The competition’s focus on social issues resonated with them as well. Sitting in Starbucks, the students’ coursework had taken them deep into graph theory – a complex branch of computer science that powers nunav’s routing algorithms. The Imagine Cup inspired them to turn that initial spark at Starbucks into a project that could help the planet.
“We’re happy we found an application for our research that saves the environment, saves your wallet, and that's good for everyone,” Brüggeman said.

A Stethoscope in the Cloud 
The Imagine Cup’s call to tackle real-world social issues also resonated with Hon Weng Chong, founder of Australia’s Team StethoCloud. Microsoft announced today that the team’s innovative project to advance the detection of respiratory illnesses such as pneumonia and asthma also won an Imagine Cup Grant.
StethoCloud is a cloud-powered stethoscope that can help health workers diagnose early stages of respiratory illness. By connecting a stethoscope to a cell phone, a community health worker or unskilled administrator can transmit diagnostic information into a Windows Azure-based cloud service. StethoCloud’s software then analyzes a patient’s breathing for patterns that indicate the earliest stages of pneumonia or asthma.
Chong is a newly minted doctor who has always had an interest in both health and technology. He heard about the Imagine Cup through a friend and previous Imagine Cup grant recipient, Cy Khormaee from Team Lifelens. The competition seemed like a great opportunity to bridge his two disparate passions.

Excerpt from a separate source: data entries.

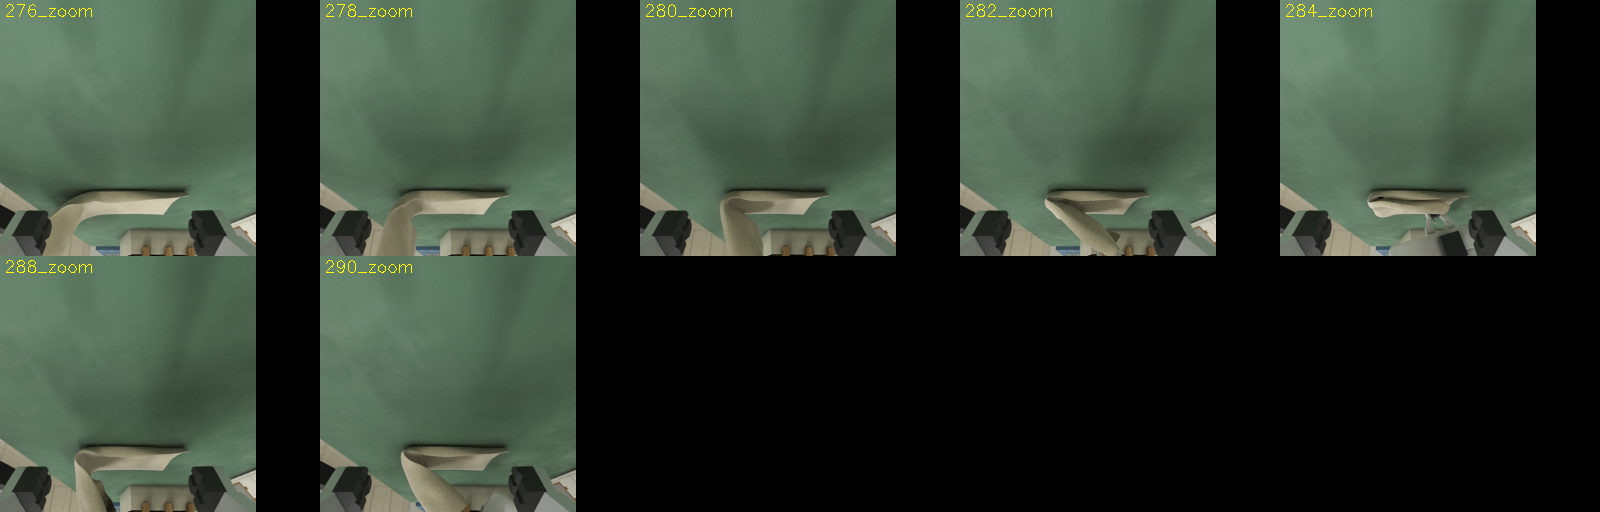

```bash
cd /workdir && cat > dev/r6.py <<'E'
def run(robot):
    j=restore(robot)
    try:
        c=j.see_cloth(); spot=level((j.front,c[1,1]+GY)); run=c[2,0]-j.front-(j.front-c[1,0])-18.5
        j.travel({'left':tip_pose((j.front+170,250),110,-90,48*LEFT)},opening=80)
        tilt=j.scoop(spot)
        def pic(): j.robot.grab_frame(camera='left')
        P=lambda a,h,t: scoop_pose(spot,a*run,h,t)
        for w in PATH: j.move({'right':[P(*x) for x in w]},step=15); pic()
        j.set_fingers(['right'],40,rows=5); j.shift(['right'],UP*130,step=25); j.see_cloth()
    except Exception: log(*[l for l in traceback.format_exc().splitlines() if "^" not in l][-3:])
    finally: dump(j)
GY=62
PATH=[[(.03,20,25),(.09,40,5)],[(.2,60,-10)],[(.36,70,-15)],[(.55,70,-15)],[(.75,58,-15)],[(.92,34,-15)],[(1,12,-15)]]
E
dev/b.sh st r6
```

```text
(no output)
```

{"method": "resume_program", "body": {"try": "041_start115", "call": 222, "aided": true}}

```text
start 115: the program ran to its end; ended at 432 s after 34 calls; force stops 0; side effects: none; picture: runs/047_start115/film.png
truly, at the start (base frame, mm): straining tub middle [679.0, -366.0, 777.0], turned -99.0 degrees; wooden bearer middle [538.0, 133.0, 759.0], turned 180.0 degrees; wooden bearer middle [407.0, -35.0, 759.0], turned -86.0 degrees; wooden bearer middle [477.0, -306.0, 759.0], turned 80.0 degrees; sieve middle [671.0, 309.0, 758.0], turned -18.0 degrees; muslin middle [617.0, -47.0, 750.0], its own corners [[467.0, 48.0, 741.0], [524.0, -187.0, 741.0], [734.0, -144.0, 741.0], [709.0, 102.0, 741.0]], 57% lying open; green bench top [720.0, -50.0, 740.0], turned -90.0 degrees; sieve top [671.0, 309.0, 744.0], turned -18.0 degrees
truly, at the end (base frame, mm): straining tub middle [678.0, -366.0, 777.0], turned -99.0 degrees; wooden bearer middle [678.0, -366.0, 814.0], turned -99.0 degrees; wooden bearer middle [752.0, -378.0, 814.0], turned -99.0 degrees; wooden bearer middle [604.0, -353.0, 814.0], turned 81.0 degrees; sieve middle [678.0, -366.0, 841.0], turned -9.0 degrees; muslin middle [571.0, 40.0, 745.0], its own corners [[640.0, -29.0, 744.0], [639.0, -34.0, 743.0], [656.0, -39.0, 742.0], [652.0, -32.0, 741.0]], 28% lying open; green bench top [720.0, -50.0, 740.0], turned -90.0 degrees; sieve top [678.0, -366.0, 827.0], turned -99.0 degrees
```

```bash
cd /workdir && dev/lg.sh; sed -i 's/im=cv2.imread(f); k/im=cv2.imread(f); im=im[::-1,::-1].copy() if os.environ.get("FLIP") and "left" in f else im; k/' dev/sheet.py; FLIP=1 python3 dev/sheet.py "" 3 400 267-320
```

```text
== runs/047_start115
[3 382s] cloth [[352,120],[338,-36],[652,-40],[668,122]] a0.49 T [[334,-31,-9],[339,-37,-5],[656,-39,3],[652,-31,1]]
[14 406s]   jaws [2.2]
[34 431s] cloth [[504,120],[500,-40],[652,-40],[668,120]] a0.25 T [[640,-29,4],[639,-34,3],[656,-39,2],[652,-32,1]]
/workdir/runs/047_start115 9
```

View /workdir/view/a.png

At the same time he heard about the Imagine Cup, he began his pediatric rotation at The Royal Children’s Hospital in Melbourne. A senior clinician there told him that pneumonia is the leading cause of death in children worldwide. Chong decided to tackle the disease for the Imagine Cup.
A cheap diagnostic tool to detect pneumonia could have a huge impact on global health, Chong realized.
“Respiratory rates are the most sensitive indicators of the disease. But they’re also one of the last vital sign measures in medicine that haven’t become widely automated,” Chong said. “The only machines that do automate the process are extremely expensive. “
As part of the project, Chong and his teammates prototyped a low-cost digital stethoscope from off-the-shelf components. Compatibility with smartphones makes it easy for the devices to connect to the Internet and therefore the team’s powerful algorithms that could provide clinical decision support to health workers worldwide.
Chong said the $75,000 Imagine Cup grant will support their R&D and help determine if StethoCloud is in fact an accurate way to diagnose pneumonia and asthma. The team is about to start clinical trials of StethoCloud at The Royal Children’s Hospital. It could take months to get a statistically significant sample set. If all goes well, they’ll shift gears from R&D to commercialization. They’re already in talks with regulatory agencies around the world about manufacturing their digital stethoscope.
In the meantime, Chong will focus on his new career. He’s hopeful that StethoCloud will be in use worldwide in the near future. But he’ll wait for the data first.
“As much as I love what we're doing, this is so new that there are many things we don’t know, and it’s possible we may find nothing,” he said. “With cutting edge science and research, you never know what you're going to get. The risks may be high, but the rewards even higher.”